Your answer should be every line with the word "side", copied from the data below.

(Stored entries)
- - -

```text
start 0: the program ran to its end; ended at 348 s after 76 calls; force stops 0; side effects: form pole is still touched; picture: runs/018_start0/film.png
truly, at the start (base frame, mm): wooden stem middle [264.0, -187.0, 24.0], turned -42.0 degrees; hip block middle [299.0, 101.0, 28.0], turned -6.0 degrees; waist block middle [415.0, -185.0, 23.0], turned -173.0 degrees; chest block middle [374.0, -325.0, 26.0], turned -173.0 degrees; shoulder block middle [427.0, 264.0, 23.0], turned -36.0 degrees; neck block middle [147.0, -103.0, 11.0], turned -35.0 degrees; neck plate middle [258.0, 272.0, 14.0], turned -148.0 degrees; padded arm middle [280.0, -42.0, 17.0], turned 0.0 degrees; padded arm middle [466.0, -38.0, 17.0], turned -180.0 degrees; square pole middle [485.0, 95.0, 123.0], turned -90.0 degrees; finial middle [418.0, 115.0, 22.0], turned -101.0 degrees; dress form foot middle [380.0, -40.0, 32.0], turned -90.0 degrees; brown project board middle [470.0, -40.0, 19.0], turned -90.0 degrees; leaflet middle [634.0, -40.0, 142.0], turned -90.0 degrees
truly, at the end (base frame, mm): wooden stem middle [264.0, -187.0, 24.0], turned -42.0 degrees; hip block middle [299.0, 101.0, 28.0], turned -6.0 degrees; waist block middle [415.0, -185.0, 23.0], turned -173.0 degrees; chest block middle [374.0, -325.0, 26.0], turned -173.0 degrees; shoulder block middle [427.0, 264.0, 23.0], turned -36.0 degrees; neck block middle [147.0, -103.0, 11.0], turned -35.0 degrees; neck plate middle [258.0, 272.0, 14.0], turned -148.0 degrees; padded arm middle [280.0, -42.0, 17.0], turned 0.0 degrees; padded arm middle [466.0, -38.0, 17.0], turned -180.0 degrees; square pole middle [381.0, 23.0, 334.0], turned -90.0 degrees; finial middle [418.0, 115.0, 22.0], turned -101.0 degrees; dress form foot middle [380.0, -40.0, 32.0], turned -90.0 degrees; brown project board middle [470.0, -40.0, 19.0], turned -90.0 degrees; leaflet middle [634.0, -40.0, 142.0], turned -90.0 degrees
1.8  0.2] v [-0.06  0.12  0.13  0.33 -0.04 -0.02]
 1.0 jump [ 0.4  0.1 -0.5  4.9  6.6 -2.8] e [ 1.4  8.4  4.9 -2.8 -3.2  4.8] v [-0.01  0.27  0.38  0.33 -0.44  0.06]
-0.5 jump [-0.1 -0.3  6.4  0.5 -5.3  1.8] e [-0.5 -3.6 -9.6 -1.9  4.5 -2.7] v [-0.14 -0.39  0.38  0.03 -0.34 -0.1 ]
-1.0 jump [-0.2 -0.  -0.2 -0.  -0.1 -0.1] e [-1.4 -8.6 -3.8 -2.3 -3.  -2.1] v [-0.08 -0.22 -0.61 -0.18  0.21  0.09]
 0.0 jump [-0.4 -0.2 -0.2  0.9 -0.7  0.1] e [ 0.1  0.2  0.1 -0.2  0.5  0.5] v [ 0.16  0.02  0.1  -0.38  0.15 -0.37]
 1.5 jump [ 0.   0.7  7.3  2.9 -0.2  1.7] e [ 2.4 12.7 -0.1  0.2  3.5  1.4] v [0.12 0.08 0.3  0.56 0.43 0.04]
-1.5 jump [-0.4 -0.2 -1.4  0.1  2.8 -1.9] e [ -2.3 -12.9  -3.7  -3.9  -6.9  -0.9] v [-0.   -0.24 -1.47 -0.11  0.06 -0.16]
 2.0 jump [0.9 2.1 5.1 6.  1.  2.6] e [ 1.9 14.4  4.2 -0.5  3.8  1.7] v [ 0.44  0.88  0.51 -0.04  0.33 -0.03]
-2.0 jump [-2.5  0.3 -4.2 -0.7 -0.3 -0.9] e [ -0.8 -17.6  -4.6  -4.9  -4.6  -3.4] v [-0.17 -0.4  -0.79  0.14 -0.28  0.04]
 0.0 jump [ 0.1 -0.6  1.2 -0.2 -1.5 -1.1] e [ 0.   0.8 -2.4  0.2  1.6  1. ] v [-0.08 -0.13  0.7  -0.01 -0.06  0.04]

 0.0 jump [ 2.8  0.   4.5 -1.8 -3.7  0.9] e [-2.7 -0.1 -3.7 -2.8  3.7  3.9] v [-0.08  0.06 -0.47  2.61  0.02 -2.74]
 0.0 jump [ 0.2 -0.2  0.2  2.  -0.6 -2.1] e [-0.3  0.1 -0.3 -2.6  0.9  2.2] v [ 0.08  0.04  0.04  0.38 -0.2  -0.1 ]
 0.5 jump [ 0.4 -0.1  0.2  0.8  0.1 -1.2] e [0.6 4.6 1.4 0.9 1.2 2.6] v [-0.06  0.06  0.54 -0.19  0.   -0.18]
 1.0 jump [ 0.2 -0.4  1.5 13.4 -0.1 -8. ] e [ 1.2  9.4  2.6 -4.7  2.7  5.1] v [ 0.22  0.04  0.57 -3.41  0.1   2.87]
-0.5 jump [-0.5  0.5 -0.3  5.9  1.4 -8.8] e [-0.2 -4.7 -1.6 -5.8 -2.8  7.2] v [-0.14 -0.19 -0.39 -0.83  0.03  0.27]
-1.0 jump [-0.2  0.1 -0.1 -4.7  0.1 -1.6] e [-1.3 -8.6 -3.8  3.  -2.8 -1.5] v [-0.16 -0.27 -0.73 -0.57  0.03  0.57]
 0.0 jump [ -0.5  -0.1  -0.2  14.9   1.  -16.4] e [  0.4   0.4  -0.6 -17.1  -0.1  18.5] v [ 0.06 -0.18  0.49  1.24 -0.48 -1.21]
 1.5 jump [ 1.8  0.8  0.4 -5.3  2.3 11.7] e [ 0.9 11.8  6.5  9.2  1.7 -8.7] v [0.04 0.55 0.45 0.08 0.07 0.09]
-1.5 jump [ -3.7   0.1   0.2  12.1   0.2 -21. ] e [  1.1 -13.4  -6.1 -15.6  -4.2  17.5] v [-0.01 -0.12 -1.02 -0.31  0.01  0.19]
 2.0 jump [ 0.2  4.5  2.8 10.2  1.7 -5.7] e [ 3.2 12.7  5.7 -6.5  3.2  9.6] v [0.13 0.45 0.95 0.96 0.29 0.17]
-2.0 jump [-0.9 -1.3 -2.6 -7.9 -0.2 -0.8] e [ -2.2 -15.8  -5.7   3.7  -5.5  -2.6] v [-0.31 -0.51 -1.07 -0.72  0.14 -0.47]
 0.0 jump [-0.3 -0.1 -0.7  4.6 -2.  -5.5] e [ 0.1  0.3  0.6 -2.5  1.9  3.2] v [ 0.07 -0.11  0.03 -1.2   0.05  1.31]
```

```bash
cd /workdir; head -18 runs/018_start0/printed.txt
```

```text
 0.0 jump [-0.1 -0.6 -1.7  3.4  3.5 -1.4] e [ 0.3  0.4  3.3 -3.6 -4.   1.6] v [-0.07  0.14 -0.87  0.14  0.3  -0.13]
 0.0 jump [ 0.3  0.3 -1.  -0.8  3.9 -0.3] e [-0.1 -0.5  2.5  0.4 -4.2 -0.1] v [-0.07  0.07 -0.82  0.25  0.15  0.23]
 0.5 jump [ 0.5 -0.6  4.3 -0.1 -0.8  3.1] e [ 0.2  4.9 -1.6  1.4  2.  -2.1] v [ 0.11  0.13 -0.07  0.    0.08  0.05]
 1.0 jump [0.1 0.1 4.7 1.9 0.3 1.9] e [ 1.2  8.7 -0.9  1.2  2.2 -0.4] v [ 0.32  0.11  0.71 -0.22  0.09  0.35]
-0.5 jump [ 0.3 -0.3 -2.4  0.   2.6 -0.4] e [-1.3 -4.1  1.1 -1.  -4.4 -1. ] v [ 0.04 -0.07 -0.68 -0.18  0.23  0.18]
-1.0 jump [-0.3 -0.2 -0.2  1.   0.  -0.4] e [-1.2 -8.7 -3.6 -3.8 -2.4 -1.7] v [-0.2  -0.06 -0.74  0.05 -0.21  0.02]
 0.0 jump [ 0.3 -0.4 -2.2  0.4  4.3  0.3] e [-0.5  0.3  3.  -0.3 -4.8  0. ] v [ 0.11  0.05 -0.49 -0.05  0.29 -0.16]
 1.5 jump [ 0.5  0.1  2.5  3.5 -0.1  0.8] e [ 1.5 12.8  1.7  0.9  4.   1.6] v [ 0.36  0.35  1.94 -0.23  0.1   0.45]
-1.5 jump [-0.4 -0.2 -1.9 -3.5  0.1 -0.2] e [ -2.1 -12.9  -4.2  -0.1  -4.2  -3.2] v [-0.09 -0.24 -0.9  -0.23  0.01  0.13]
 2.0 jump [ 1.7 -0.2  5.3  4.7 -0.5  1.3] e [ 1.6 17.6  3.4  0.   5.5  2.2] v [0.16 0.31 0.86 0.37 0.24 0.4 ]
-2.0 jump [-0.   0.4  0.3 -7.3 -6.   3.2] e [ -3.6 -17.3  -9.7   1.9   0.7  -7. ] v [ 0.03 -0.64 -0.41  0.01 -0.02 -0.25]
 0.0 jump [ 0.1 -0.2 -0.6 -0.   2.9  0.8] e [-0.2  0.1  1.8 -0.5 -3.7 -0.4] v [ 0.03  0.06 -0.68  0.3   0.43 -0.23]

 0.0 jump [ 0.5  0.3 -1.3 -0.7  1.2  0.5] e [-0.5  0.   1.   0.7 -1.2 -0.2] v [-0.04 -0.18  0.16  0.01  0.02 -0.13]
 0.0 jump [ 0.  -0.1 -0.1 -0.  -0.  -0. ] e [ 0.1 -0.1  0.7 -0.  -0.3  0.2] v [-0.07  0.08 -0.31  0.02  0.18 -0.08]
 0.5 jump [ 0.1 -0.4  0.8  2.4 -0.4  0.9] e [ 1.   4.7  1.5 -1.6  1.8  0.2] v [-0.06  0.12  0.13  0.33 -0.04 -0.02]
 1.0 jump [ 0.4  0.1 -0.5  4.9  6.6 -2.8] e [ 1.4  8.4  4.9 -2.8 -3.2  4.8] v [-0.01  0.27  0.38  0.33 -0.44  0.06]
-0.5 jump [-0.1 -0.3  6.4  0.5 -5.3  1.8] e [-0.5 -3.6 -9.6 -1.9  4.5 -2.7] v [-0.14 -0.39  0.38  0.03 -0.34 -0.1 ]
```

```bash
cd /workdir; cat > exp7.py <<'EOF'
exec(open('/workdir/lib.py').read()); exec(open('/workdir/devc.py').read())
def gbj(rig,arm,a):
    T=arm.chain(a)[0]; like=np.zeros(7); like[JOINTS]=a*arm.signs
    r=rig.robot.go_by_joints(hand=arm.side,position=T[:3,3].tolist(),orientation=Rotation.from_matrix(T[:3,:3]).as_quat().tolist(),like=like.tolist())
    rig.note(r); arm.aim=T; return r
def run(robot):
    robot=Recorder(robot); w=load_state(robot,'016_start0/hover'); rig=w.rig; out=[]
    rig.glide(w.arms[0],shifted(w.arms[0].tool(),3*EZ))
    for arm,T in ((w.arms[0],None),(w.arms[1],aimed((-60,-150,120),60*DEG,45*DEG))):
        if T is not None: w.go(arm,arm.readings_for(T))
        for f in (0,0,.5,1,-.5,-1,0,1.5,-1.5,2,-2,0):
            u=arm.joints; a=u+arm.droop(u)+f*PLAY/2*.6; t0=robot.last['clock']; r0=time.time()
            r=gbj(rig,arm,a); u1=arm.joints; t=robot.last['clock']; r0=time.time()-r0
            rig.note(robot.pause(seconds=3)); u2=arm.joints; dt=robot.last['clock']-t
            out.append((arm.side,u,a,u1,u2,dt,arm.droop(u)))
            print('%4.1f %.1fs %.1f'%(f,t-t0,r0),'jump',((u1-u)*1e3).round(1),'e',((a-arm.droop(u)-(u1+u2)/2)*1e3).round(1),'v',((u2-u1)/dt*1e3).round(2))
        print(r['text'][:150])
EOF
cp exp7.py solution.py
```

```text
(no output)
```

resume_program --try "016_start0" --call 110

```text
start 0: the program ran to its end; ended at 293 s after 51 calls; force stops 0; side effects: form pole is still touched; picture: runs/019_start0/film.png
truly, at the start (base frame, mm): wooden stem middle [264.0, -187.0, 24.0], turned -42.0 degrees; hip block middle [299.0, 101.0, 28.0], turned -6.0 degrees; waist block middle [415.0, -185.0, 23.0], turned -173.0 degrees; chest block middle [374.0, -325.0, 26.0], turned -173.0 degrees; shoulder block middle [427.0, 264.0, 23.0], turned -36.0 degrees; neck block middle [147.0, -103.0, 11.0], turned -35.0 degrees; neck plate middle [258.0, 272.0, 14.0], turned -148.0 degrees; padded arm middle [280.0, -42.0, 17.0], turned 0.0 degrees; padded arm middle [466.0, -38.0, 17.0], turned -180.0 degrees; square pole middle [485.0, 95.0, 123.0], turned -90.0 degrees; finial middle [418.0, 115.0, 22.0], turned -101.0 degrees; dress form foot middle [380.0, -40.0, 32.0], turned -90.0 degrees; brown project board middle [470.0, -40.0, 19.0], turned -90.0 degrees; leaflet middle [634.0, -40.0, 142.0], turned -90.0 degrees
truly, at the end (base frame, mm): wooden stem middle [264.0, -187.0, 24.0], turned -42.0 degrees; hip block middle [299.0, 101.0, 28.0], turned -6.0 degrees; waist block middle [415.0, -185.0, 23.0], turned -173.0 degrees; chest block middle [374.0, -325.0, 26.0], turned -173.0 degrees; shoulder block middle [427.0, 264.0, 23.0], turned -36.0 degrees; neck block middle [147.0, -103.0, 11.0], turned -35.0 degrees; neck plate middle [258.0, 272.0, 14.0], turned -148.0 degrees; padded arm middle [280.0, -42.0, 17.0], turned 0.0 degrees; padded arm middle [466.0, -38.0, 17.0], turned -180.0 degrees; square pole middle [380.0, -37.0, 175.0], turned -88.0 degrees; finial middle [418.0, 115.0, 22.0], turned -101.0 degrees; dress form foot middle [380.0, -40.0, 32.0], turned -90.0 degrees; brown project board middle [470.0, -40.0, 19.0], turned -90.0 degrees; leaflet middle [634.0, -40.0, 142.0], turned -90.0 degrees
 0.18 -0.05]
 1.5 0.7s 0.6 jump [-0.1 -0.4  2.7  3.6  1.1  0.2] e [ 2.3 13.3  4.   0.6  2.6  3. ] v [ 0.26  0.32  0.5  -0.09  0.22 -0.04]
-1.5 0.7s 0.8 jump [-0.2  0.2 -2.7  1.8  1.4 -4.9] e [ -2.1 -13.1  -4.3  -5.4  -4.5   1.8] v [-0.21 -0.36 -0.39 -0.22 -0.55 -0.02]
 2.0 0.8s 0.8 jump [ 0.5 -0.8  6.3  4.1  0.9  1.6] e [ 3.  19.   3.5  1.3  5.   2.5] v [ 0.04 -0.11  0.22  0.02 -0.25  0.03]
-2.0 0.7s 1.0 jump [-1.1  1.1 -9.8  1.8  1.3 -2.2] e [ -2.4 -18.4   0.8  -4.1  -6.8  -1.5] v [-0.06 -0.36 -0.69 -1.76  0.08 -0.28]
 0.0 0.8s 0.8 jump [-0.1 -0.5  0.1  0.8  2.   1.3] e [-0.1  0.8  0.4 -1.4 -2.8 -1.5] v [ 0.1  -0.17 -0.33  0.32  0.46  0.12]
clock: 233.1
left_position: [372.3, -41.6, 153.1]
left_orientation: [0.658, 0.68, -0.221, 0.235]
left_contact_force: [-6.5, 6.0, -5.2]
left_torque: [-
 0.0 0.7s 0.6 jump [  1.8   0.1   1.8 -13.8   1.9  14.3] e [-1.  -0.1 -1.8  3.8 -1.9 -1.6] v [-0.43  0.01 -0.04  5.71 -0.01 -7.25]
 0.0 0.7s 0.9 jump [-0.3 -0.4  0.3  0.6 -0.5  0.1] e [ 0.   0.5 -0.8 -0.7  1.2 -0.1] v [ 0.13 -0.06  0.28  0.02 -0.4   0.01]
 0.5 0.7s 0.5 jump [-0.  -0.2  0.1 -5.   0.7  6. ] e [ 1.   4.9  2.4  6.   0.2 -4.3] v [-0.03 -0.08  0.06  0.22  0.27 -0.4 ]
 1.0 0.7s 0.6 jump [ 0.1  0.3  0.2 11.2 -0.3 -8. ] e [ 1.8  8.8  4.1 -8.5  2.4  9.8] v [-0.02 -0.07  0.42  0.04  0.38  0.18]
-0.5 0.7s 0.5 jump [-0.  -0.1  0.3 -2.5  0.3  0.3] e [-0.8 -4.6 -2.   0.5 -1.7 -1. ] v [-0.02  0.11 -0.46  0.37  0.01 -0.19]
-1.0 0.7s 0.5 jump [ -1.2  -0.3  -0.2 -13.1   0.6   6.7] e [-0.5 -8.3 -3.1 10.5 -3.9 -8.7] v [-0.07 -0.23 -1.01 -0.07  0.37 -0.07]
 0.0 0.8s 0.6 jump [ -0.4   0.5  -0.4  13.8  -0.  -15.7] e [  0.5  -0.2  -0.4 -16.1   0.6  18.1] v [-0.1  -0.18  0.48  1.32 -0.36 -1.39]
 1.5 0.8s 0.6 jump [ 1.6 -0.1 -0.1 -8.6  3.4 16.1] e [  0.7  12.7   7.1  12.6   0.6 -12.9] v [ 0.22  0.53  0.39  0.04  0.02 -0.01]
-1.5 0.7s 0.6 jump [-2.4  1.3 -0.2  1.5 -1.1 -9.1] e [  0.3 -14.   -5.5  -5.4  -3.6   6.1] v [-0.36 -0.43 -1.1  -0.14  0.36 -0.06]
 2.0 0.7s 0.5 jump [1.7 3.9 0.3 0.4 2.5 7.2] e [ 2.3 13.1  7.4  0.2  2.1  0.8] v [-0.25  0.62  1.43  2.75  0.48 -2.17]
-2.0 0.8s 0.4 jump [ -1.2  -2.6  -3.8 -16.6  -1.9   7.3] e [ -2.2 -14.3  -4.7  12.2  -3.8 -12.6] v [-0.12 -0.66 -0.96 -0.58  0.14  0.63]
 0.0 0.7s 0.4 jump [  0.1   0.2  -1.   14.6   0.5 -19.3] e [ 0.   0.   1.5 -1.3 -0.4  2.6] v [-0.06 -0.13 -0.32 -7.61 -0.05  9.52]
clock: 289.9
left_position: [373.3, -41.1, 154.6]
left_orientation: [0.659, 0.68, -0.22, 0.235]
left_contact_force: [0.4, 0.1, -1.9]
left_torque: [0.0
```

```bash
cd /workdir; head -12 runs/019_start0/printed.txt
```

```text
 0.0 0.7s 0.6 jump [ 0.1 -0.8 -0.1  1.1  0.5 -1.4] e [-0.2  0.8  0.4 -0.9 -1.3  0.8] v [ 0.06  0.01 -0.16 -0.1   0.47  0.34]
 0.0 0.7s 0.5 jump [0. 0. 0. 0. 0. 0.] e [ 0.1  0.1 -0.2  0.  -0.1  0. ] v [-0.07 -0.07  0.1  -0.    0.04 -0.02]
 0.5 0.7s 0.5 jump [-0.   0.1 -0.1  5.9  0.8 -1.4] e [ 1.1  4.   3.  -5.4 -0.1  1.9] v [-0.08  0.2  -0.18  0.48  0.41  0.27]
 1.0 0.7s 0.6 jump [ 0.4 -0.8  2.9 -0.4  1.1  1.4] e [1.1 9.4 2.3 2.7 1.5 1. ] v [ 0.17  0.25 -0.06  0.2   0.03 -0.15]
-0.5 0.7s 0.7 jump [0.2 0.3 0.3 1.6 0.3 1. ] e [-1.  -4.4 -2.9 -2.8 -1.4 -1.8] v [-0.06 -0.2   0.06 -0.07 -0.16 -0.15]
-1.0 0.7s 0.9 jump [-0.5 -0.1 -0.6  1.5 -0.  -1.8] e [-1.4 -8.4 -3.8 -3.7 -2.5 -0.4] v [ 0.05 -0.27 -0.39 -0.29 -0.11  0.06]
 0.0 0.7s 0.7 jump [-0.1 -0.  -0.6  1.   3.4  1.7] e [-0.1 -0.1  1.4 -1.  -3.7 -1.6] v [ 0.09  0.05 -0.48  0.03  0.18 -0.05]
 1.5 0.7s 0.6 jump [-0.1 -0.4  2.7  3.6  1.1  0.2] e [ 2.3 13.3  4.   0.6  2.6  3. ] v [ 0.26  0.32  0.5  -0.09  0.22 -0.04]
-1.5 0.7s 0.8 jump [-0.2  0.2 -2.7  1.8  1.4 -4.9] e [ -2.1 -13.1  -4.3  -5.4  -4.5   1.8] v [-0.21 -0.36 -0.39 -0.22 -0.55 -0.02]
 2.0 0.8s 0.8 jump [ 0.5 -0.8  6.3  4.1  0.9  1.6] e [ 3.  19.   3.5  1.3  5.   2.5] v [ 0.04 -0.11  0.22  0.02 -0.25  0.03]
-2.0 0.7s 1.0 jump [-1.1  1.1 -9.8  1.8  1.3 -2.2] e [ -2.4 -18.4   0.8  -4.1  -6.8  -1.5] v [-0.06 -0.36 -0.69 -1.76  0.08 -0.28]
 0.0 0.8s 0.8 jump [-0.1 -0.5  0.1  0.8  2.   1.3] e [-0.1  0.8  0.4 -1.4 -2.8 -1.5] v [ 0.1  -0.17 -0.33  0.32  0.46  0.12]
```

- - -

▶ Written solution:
start 0: the program ran to its end; ended at 348 s after 76 calls; force stops 0; side effects: form pole is still touched; picture: runs/018_start0/film.png
    r=rig.robot.go_by_joints(hand=arm.side,position=T[:3,3].tolist(),orientation=Rotation.from_matrix(T[:3,:3]).as_quat().tolist(),like=like.tolist())
            out.append((arm.side,u,a,u1,u2,dt,arm.droop(u)))
start 0: the program ran to its end; ended at 293 s after 51 calls; force stops 0; side effects: form pole is still touched; picture: runs/019_start0/film.png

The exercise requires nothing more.